As the number of older people throughout the globe continues to grow, the health- related consequences of the aging population will dominate medical care. Chronic inflammation underpins several age-related diseases such as atherosclerosis, Alzheimer’s Disease, sarcopenia, and arthritis. The origins of chronic inflammation with aging are not clear but increasing adiposity may be a contributor. More than a third of individuals aged greater than 60 are obese with a particular increase in intra-abdominal fat. Prior experimental studies in mice have revealed that aging induces a more inflammatory profile in the visceral fat consisting of inflammatory (termed M1) macrophages [1]. Furthermore, the age-enhanced production of inflammatory cytokines such as tumor necrosis factor (TNF)-α, which induce insulin resistance during obesity [2], in visceral adipose tissue depends on the expression of Toll like receptor 4, a key innate immune receptor [1].

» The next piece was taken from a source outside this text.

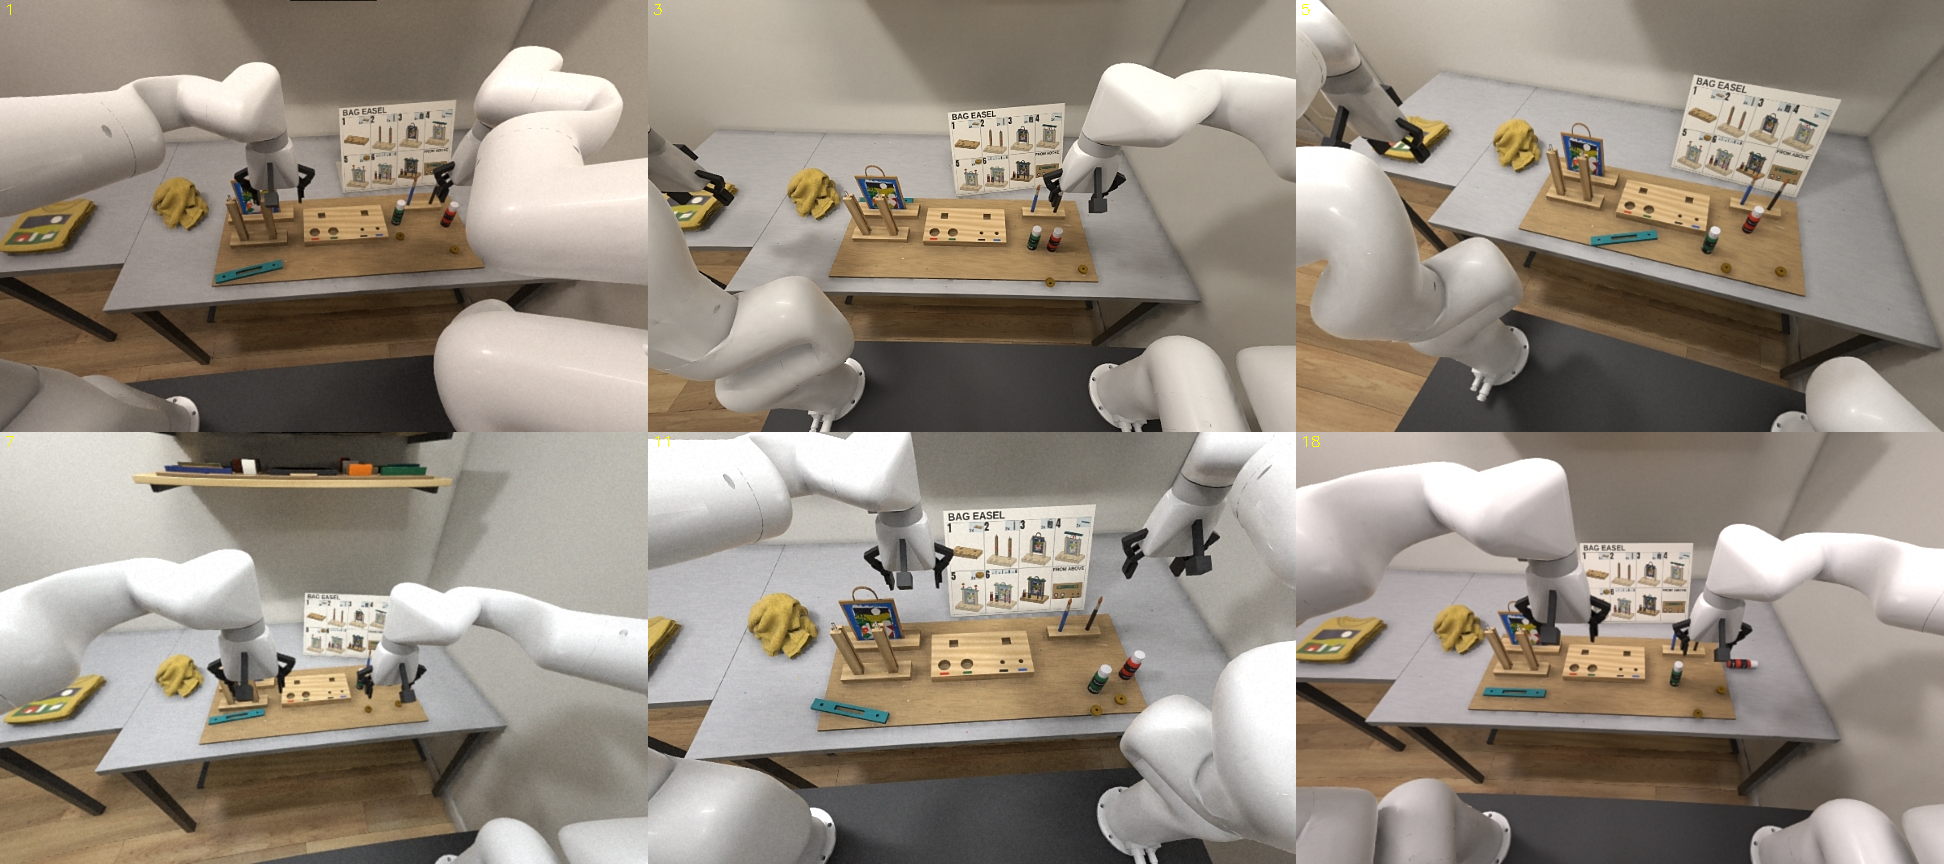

One potential highly morbid consequence of obesity is atrial fibrillation (AF). AF is the most common arrhythmia, affecting nearly five million patients across the US and the number one cause of hospitalizations from arrhythmias [3]. The incidence of AF is projected to double over the next two decades. Clinical studies have associated increased body mass index with AF. Specifically, with every unit increase in body mass index there is up to an 8% increase in the development of AF [4]. While obesity occurs with other risk factors for AF, including hypertension, atherosclerosis, diabetes and sleep apnea, an ovine AF model demonstrated that obesity alone can substantially enhance AF [5]. Given the epidemic of obesity across the globe and particularly within the US, we urgently need to understand the mechanisms by which obesity enhances AF.

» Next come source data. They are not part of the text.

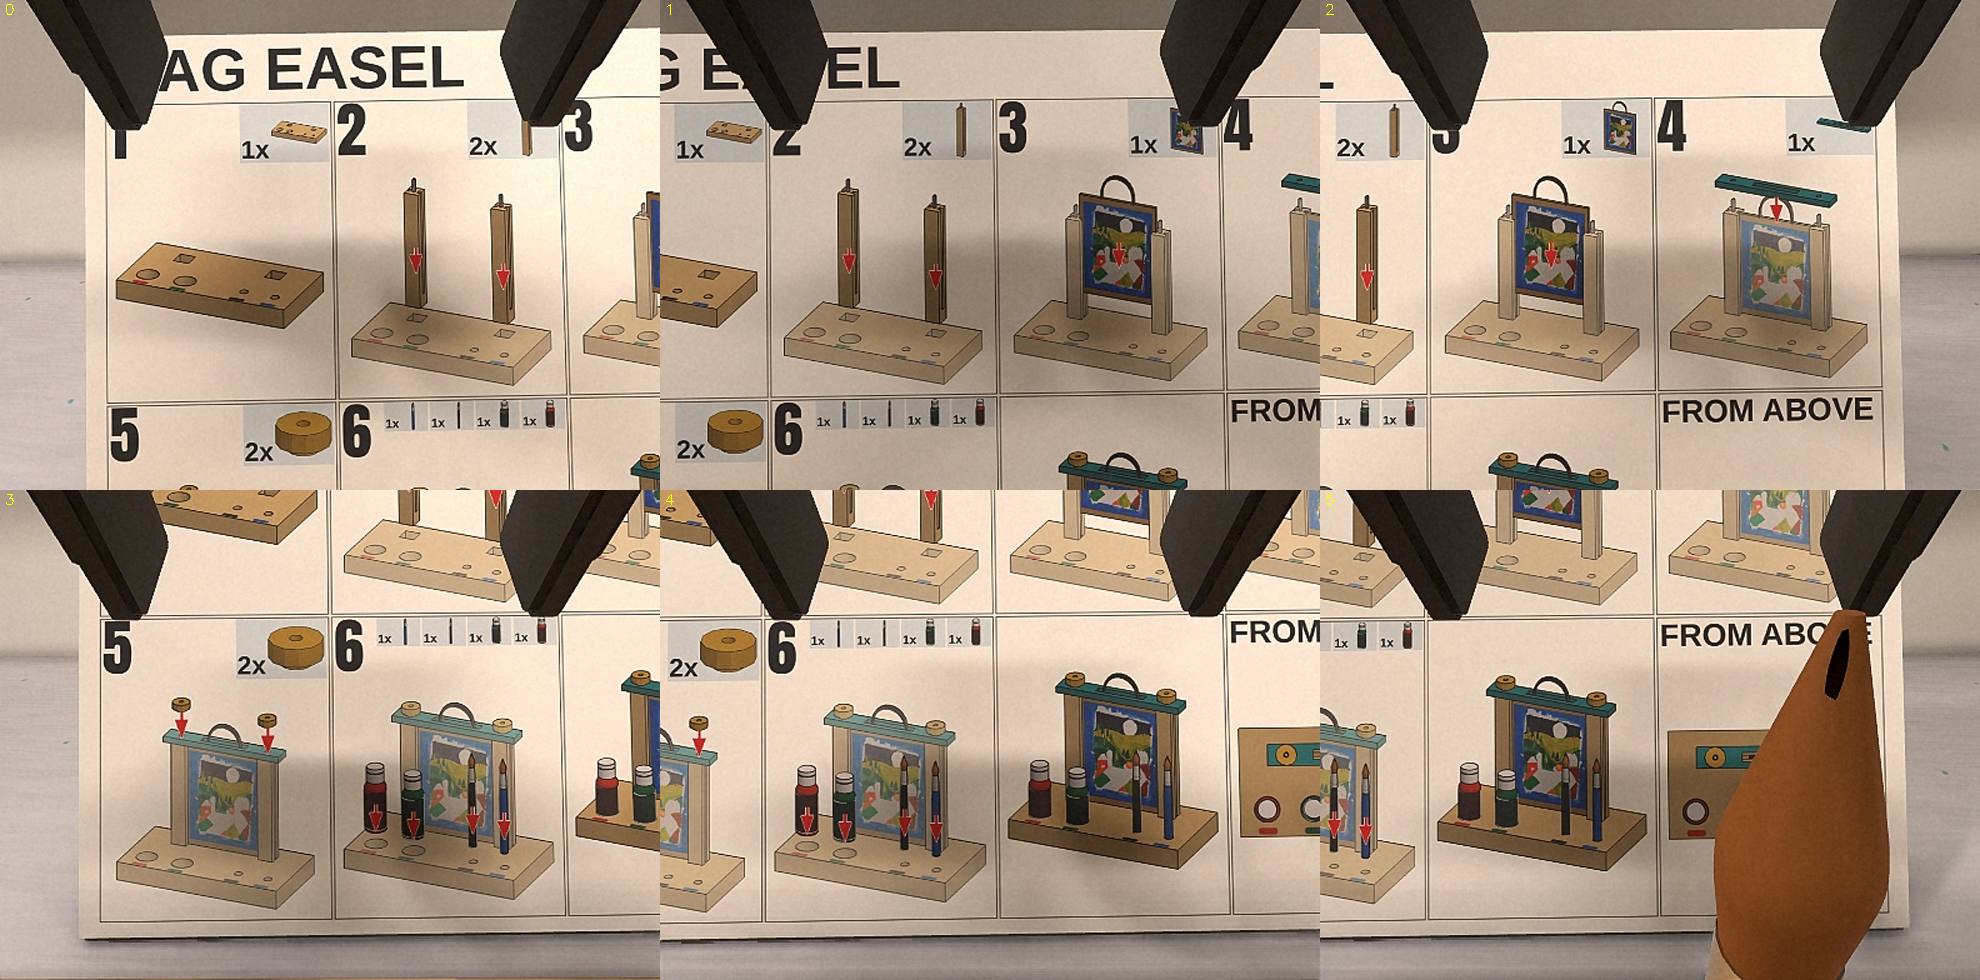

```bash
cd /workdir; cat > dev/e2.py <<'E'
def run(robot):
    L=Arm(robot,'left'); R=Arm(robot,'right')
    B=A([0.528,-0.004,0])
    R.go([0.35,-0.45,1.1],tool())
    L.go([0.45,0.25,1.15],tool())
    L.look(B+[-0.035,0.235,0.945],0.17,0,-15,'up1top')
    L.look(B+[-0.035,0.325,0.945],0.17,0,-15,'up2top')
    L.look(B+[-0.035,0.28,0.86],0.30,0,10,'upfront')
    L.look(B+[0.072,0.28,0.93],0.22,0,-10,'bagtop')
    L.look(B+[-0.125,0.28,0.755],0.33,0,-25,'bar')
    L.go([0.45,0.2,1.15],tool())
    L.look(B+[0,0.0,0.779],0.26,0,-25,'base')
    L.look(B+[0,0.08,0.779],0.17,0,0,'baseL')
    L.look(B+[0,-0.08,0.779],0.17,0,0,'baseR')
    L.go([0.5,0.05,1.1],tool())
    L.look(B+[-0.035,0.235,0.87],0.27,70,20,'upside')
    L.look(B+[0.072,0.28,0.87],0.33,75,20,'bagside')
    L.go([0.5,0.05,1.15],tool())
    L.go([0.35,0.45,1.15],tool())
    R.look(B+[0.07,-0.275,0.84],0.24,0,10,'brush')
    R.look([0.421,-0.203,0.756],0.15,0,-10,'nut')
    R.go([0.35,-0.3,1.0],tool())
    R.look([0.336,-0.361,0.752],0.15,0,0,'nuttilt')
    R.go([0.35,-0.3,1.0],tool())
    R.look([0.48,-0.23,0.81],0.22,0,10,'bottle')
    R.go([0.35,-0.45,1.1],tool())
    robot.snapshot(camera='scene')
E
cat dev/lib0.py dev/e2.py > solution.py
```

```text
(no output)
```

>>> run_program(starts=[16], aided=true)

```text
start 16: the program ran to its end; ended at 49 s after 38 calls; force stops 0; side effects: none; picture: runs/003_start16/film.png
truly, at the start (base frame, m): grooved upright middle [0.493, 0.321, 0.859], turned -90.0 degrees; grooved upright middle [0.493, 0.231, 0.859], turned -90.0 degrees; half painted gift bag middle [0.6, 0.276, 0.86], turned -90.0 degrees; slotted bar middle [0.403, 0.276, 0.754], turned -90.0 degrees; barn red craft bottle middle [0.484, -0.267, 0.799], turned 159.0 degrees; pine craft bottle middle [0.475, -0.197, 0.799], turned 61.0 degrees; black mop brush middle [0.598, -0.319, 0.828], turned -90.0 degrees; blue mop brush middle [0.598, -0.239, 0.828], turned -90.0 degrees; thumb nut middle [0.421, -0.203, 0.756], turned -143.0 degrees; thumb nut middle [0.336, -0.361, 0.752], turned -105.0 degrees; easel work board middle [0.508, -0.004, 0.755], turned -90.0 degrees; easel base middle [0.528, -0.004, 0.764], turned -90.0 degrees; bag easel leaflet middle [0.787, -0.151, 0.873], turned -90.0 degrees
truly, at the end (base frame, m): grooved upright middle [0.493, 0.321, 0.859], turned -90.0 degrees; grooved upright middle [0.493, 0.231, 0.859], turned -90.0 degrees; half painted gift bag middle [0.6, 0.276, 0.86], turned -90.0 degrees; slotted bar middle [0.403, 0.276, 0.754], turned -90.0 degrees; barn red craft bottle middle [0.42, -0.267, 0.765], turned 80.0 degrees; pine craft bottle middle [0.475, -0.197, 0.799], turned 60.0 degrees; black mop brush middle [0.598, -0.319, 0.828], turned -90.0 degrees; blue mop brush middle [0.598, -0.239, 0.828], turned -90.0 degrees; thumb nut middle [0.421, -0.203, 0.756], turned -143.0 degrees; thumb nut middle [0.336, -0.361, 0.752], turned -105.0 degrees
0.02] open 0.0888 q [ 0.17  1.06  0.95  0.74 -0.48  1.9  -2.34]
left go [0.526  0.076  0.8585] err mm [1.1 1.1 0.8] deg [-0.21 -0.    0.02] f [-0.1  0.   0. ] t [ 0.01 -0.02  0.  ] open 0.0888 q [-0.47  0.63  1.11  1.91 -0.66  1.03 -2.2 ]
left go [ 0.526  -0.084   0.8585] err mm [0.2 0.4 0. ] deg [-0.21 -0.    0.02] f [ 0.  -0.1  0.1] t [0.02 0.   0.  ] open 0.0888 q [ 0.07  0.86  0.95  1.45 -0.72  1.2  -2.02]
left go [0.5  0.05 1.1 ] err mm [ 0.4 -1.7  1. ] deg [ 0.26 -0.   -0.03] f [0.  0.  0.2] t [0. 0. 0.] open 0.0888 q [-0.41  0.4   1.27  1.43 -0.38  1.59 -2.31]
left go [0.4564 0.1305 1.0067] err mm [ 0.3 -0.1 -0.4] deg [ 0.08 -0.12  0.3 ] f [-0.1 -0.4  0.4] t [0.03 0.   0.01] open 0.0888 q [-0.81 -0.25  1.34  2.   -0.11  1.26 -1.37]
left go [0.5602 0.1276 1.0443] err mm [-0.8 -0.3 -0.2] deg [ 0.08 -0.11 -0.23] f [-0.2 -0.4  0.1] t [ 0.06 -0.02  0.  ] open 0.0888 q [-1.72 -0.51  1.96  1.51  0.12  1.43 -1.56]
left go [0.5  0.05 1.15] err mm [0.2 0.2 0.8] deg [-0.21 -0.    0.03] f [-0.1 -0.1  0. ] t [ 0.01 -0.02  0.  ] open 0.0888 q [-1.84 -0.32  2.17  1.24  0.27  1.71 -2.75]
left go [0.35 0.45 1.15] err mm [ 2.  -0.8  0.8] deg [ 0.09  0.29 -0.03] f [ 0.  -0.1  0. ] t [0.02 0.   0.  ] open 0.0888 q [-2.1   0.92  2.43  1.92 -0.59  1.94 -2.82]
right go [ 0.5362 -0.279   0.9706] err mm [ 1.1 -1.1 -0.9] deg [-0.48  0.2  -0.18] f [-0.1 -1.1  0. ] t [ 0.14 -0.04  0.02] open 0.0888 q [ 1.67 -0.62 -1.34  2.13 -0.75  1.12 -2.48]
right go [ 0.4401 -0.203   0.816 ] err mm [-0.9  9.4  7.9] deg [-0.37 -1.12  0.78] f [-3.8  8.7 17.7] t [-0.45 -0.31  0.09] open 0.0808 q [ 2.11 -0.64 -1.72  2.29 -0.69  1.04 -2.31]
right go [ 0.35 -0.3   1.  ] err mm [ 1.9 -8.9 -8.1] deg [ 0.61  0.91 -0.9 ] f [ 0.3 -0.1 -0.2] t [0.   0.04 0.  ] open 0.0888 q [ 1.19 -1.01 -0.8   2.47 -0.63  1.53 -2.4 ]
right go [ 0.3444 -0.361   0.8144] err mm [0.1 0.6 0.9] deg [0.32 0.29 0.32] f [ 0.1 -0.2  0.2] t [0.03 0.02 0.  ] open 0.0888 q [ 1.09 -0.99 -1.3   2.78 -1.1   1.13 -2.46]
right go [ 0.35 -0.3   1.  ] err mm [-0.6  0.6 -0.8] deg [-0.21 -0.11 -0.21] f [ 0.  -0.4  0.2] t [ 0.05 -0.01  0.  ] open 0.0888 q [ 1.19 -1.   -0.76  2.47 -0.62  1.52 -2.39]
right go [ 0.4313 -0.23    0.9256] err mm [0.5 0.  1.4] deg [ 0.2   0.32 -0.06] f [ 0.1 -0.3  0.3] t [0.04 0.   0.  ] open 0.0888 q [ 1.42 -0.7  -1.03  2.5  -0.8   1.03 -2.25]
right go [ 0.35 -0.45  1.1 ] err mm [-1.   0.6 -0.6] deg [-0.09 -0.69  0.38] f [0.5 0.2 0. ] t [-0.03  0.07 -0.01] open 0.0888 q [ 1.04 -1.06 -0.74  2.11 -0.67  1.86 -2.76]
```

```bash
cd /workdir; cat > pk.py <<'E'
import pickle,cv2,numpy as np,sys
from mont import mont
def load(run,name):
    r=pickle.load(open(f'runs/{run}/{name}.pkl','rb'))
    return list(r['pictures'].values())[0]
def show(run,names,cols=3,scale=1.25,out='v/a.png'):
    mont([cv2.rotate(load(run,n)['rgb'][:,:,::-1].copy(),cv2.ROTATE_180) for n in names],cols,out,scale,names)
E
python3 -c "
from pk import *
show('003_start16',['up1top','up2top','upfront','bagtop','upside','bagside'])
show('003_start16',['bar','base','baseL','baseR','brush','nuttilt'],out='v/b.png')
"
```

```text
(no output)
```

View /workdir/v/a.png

Inflammation could be an underlying mechanism connecting adiposity to AF. Clinical studies have associated several circulating inflammatory mediators with AF, including C-reactive protein (CRP), interleukin (IL)-1β, IL-6, TNF-α, and immune complement activation with persistent AF [6]. Epicardial fat is a major source of adipokines, inflammatory cytokines and free fatty acids, which contributes to fibrotic remodeling within the atrial myocardium [7]. Macrophages and neutrophils, key cellular mediators of inflammation, may contribute to AF by infiltrating the atria or the epicardial fat, releasing reactive oxygen species, producing inflammatory cytokines, chemokines, metalloproteinases or myeloperoxidases. Inflammation is also critical for insulin resistance in experimental models of diet-induced obesity [3]. Increasing adiposity leads to the recruitment of macrophages into the fat depots. Macrophages, along with adipocytes, produce inflammatory mediators including TNF-α, which may mediate insulin resistance. Thus, inflammation occurs in obesity and AF, yet the inflammatory pathway linking obesity to AF has not been identified.

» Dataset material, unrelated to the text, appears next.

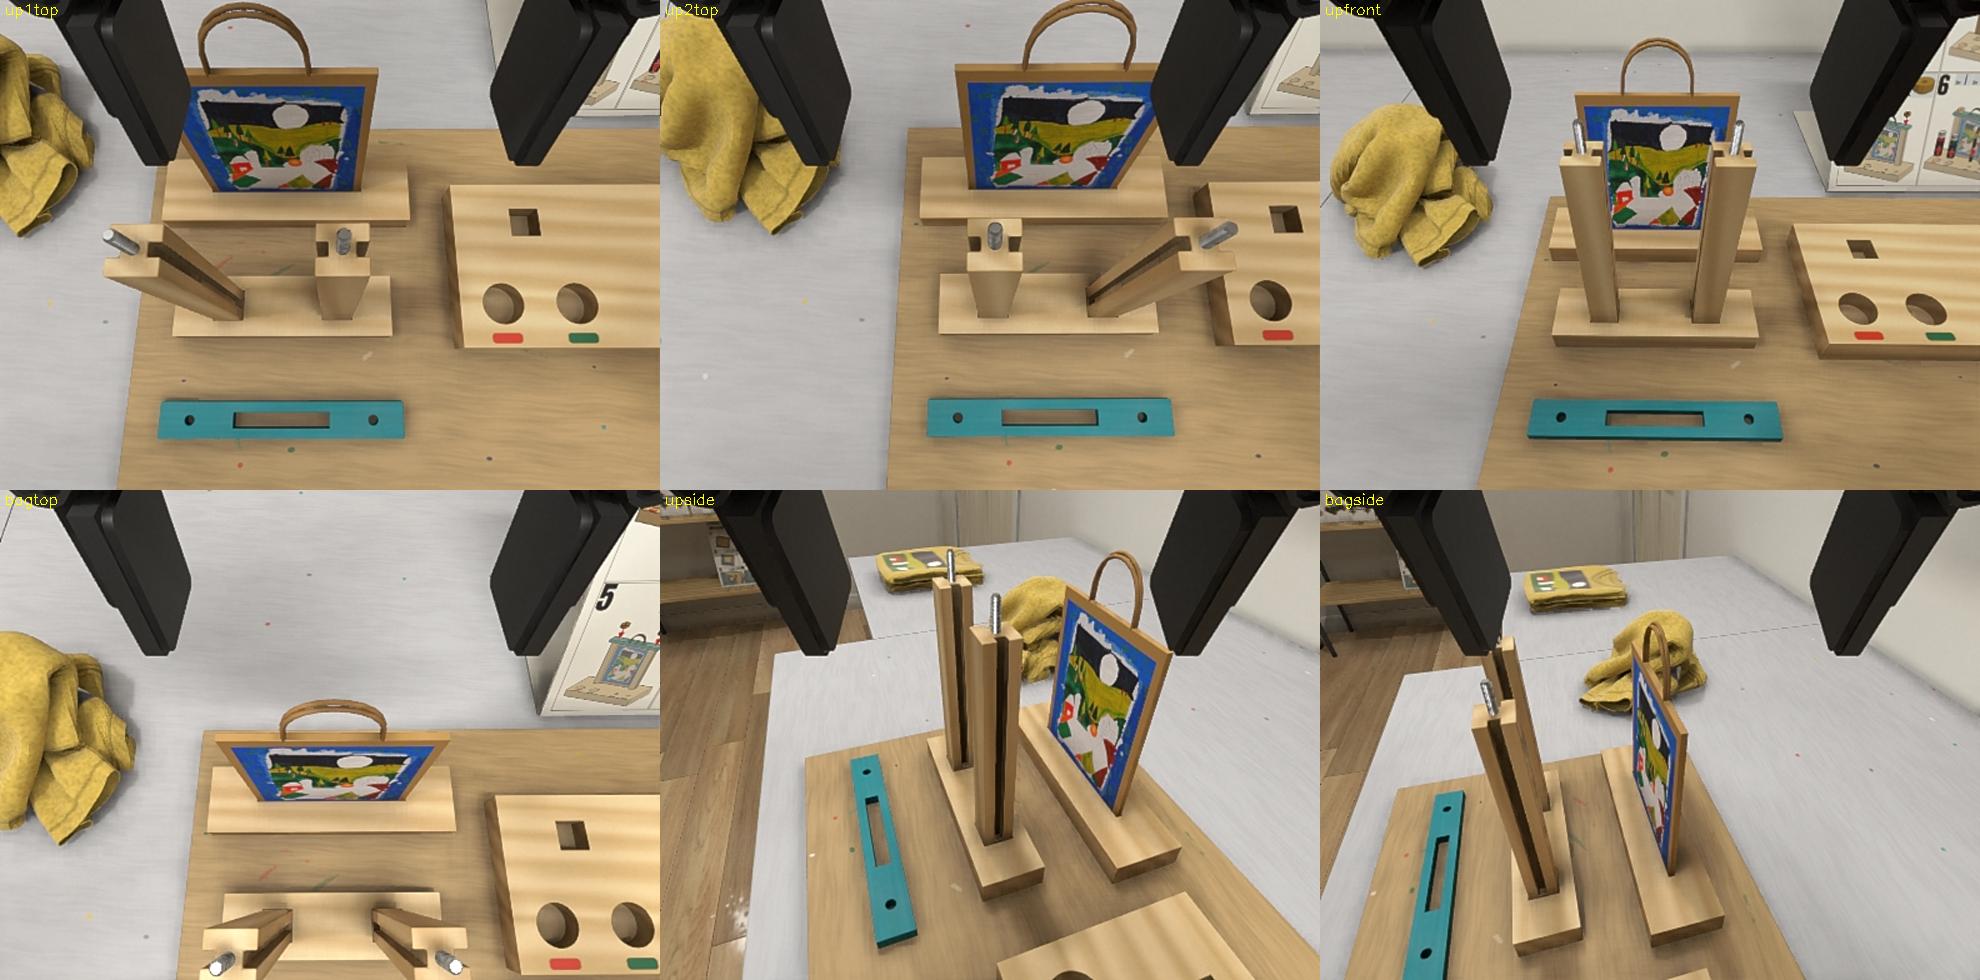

Clearly, future investigations will be required to unravel how increased adiposity, either from diet or from aging, leads to AF. To comprehensively address this highly biomedically relevant issue will require a combination of experimental approaches. Specifically, murine models will allow one to genetically delete or over express a pathway of interest in a specific cell type. Large animal models, such as the sheep, in which AF can be sustained for weeks [8] will allow for the examination of novel therapeutics in dosages that may be effective in humans. Use of in vitro cultures with human cardiomyocytes derived from stem cells will permit one to examine whether inflammatory mediators produced by adipose tissue remodel human atrial ion channels to promote AF. Through such a combined strategy, one hopes to elucidate novel inflammatory pathways and novel anti-inflammatories to mitigate the AF promoting effects of adiposity that occur with aging and obesity.